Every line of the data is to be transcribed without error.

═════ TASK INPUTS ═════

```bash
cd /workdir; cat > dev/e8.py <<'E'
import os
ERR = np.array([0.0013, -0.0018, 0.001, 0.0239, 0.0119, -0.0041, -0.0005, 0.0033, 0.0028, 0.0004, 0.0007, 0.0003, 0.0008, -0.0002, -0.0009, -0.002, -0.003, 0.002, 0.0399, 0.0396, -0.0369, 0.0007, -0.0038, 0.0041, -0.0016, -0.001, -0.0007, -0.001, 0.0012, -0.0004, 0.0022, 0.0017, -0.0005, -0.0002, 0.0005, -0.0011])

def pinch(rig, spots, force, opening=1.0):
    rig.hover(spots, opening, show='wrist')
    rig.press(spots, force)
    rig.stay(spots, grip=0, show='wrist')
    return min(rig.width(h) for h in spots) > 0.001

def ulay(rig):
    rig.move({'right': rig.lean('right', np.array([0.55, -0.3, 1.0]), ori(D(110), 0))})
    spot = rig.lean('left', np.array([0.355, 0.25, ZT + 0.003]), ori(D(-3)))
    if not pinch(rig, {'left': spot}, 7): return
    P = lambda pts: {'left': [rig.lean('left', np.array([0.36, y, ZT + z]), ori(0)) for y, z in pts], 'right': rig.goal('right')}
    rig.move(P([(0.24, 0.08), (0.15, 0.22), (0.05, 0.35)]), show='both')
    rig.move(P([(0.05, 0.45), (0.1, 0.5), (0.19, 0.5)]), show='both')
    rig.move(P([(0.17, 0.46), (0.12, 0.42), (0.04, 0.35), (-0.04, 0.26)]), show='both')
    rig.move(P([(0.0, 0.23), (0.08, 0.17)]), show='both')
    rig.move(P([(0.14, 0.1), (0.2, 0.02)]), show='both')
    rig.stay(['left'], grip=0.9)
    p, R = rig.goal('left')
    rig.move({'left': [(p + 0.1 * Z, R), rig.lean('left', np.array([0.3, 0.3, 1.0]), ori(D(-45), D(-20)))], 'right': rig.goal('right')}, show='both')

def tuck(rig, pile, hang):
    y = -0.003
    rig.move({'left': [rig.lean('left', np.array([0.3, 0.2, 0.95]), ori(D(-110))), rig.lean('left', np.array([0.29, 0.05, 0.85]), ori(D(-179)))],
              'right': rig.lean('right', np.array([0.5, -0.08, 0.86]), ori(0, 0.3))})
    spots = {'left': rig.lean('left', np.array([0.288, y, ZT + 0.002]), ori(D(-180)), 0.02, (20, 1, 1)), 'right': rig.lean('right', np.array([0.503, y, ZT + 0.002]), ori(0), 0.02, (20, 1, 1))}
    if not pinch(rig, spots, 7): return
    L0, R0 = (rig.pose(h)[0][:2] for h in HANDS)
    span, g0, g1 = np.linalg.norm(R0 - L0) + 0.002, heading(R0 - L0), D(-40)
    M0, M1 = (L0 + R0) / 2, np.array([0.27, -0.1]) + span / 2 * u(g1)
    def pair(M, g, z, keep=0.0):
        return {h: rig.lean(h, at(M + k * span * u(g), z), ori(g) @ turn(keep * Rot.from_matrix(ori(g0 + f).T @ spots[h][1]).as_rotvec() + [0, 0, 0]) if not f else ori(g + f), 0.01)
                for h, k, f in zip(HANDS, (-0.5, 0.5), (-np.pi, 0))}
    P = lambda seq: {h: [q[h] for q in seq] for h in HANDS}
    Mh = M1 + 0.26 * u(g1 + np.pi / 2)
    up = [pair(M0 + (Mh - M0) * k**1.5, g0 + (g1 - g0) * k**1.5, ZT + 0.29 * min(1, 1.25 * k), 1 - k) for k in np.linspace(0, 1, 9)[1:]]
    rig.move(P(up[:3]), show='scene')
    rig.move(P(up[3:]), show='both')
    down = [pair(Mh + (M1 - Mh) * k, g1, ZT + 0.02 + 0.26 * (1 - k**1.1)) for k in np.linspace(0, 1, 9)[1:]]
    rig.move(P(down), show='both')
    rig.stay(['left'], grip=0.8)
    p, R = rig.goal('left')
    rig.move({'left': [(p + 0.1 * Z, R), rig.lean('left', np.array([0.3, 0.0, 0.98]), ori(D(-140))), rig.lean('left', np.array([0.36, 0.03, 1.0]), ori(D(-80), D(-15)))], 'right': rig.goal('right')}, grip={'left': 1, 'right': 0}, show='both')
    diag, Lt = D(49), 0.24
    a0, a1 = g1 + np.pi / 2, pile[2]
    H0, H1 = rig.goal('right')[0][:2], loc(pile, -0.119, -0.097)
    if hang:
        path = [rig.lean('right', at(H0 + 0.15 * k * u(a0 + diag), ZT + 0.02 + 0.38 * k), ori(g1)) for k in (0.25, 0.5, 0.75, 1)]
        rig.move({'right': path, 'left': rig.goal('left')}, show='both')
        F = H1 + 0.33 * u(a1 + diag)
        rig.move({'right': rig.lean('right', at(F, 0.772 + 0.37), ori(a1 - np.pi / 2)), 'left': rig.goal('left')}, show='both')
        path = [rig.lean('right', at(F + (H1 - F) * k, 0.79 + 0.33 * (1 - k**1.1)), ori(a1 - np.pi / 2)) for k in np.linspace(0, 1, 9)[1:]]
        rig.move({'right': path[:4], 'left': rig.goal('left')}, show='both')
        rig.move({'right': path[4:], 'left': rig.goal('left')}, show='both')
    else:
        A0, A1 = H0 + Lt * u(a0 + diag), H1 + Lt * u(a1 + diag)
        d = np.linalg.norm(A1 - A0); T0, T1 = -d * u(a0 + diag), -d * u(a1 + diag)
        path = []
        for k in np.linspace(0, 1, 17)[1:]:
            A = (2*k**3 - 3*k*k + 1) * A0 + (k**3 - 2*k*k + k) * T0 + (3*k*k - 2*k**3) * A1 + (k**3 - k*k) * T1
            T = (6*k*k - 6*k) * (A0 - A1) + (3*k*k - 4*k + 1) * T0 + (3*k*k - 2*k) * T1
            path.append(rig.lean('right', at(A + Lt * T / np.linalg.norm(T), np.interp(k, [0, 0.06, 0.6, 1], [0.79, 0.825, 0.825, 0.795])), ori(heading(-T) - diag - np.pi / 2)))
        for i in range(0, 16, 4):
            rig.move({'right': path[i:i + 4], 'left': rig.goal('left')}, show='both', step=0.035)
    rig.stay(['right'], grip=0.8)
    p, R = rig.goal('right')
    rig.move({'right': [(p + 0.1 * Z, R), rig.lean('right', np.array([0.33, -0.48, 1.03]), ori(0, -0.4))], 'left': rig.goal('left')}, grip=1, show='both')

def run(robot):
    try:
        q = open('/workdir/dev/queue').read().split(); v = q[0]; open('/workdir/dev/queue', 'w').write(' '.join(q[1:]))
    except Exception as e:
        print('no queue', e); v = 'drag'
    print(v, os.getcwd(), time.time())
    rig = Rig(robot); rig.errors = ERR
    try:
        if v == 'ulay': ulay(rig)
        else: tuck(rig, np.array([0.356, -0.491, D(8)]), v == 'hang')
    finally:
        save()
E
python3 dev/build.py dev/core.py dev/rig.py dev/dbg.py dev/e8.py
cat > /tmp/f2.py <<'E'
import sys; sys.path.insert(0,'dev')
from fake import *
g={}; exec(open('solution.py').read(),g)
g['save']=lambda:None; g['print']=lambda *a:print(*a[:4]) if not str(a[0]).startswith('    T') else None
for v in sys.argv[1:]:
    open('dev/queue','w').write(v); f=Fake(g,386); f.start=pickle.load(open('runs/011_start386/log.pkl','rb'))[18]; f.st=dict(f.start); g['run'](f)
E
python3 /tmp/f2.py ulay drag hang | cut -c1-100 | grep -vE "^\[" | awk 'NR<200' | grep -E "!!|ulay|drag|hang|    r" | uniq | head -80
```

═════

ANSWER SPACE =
```bash
cd /workdir; cat > dev/e8.py <<'E'
import os
ERR = np.array([0.0013, -0.0018, 0.001, 0.0239, 0.0119, -0.0041, -0.0005, 0.0033, 0.0028, 0.0004, 0.0007, 0.0003, 0.0008, -0.0002, -0.0009, -0.002, -0.003, 0.002, 0.0399, 0.0396, -0.0369, 0.0007, -0.0038, 0.0041, -0.0016, -0.001, -0.0007, -0.001, 0.0012, -0.0004, 0.0022, 0.0017, -0.0005, -0.0002, 0.0005, -0.0011])

def pinch(rig, spots, force, opening=1.0):
    rig.hover(spots, opening, show='wrist')
    rig.press(spots, force)
    rig.stay(spots, grip=0, show='wrist')
    return min(rig.width(h) for h in spots) > 0.001

def ulay(rig):
    rig.move({'right': rig.lean('right', np.array([0.55, -0.3, 1.0]), ori(D(110), 0))})
    spot = rig.lean('left', np.array([0.355, 0.25, ZT + 0.003]), ori(D(-3)))
    if not pinch(rig, {'left': spot}, 7): return
    P = lambda pts: {'left': [rig.lean('left', np.array([0.36, y, ZT + z]), ori(0)) for y, z in pts], 'right': rig.goal('right')}
    rig.move(P([(0.24, 0.08), (0.15, 0.22), (0.05, 0.35)]), show='both')
    rig.move(P([(0.05, 0.45), (0.1, 0.5), (0.19, 0.5)]), show='both')
    rig.move(P([(0.17, 0.46), (0.12, 0.42), (0.04, 0.35), (-0.04, 0.26)]), show='both')
    rig.move(P([(0.0, 0.23), (0.08, 0.17)]), show='both')
    rig.move(P([(0.14, 0.1), (0.2, 0.02)]), show='both')
    rig.stay(['left'], grip=0.9)
    p, R = rig.goal('left')
    rig.move({'left': [(p + 0.1 * Z, R), rig.lean('left', np.array([0.3, 0.3, 1.0]), ori(D(-45), D(-20)))], 'right': rig.goal('right')}, show='both')

def tuck(rig, pile, hang):
    y = -0.003
    rig.move({'left': [rig.lean('left', np.array([0.3, 0.2, 0.95]), ori(D(-110))), rig.lean('left', np.array([0.29, 0.05, 0.85]), ori(D(-179)))],
              'right': rig.lean('right', np.array([0.5, -0.08, 0.86]), ori(0, 0.3))})
    spots = {'left': rig.lean('left', np.array([0.288, y, ZT + 0.002]), ori(D(-180)), 0.02, (20, 1, 1)), 'right': rig.lean('right', np.array([0.503, y, ZT + 0.002]), ori(0), 0.02, (20, 1, 1))}
    if not pinch(rig, spots, 7): return
    L0, R0 = (rig.pose(h)[0][:2] for h in HANDS)
    span, g0, g1 = np.linalg.norm(R0 - L0) + 0.002, heading(R0 - L0), D(-40)
    M0, M1 = (L0 + R0) / 2, np.array([0.27, -0.1]) + span / 2 * u(g1)
    def pair(M, g, z, keep=0.0):
        return {h: rig.lean(h, at(M + k * span * u(g), z), ori(g) @ turn(keep * Rot.from_matrix(ori(g0 + f).T @ spots[h][1]).as_rotvec() + [0, 0, 0]) if not f else ori(g + f), 0.01)
                for h, k, f in zip(HANDS, (-0.5, 0.5), (-np.pi, 0))}
    P = lambda seq: {h: [q[h] for q in seq] for h in HANDS}
    Mh = M1 + 0.26 * u(g1 + np.pi / 2)
    up = [pair(M0 + (Mh - M0) * k**1.5, g0 + (g1 - g0) * k**1.5, ZT + 0.29 * min(1, 1.25 * k), 1 - k) for k in np.linspace(0, 1, 9)[1:]]
    rig.move(P(up[:3]), show='scene')
    rig.move(P(up[3:]), show='both')
    down = [pair(Mh + (M1 - Mh) * k, g1, ZT + 0.02 + 0.26 * (1 - k**1.1)) for k in np.linspace(0, 1, 9)[1:]]
    rig.move(P(down), show='both')
    rig.stay(['left'], grip=0.8)
    p, R = rig.goal('left')
    rig.move({'left': [(p + 0.1 * Z, R), rig.lean('left', np.array([0.3, 0.0, 0.98]), ori(D(-140))), rig.lean('left', np.array([0.36, 0.03, 1.0]), ori(D(-80), D(-15)))], 'right': rig.goal('right')}, grip={'left': 1, 'right': 0}, show='both')
    diag, Lt = D(49), 0.24
    a0, a1 = g1 + np.pi / 2, pile[2]
    H0, H1 = rig.goal('right')[0][:2], loc(pile, -0.119, -0.097)
    if hang:
        path = [rig.lean('right', at(H0 + 0.15 * k * u(a0 + diag), ZT + 0.02 + 0.38 * k), ori(g1)) for k in (0.25, 0.5, 0.75, 1)]
        rig.move({'right': path, 'left': rig.goal('left')}, show='both')
        F = H1 + 0.33 * u(a1 + diag)
        rig.move({'right': rig.lean('right', at(F, 0.772 + 0.37), ori(a1 - np.pi / 2)), 'left': rig.goal('left')}, show='both')
        path = [rig.lean('right', at(F + (H1 - F) * k, 0.79 + 0.33 * (1 - k**1.1)), ori(a1 - np.pi / 2)) for k in np.linspace(0, 1, 9)[1:]]
        rig.move({'right': path[:4], 'left': rig.goal('left')}, show='both')
        rig.move({'right': path[4:], 'left': rig.goal('left')}, show='both')
    else:
        A0, A1 = H0 + Lt * u(a0 + diag), H1 + Lt * u(a1 + diag)
        d = np.linalg.norm(A1 - A0); T0, T1 = -d * u(a0 + diag), -d * u(a1 + diag)
        path = []
        for k in np.linspace(0, 1, 17)[1:]:
            A = (2*k**3 - 3*k*k + 1) * A0 + (k**3 - 2*k*k + k) * T0 + (3*k*k - 2*k**3) * A1 + (k**3 - k*k) * T1
            T = (6*k*k - 6*k) * (A0 - A1) + (3*k*k - 4*k + 1) * T0 + (3*k*k - 2*k) * T1
            path.append(rig.lean('right', at(A + Lt * T / np.linalg.norm(T), np.interp(k, [0, 0.06, 0.6, 1], [0.79, 0.825, 0.825, 0.795])), ori(heading(-T) - diag - np.pi / 2)))
        for i in range(0, 16, 4):
            rig.move({'right': path[i:i + 4], 'left': rig.goal('left')}, show='both', step=0.035)
    rig.stay(['right'], grip=0.8)
    p, R = rig.goal('right')
    rig.move({'right': [(p + 0.1 * Z, R), rig.lean('right', np.array([0.33, -0.48, 1.03]), ori(0, -0.4))], 'left': rig.goal('left')}, grip=1, show='both')

def run(robot):
    try:
        q = open('/workdir/dev/queue').read().split(); v = q[0]; open('/workdir/dev/queue', 'w').write(' '.join(q[1:]))
    except Exception as e:
        print('no queue', e); v = 'drag'
    print(v, os.getcwd(), time.time())
    rig = Rig(robot); rig.errors = ERR
    try:
        if v == 'ulay': ulay(rig)
        else: tuck(rig, np.array([0.356, -0.491, D(8)]), v == 'hang')
    finally:
        save()
E
python3 dev/build.py dev/core.py dev/rig.py dev/dbg.py dev/e8.py
cat > /tmp/f2.py <<'E'
import sys; sys.path.insert(0,'dev')
from fake import *
g={}; exec(open('solution.py').read(),g)
g['save']=lambda:None; g['print']=lambda *a:print(*a[:4]) if not str(a[0]).startswith('    T') else None
for v in sys.argv[1:]:
    open('dev/queue','w').write(v); f=Fake(g,386); f.start=pickle.load(open('runs/011_start386/log.pkl','rb'))[18]; f.st=dict(f.start); g['run'](f)
E
python3 /tmp/f2.py ulay drag hang | cut -c1-100 | grep -vE "^\[" | awk 'NR<200' | grep -E "!!|ulay|drag|hang|    r" | uniq | head -80
```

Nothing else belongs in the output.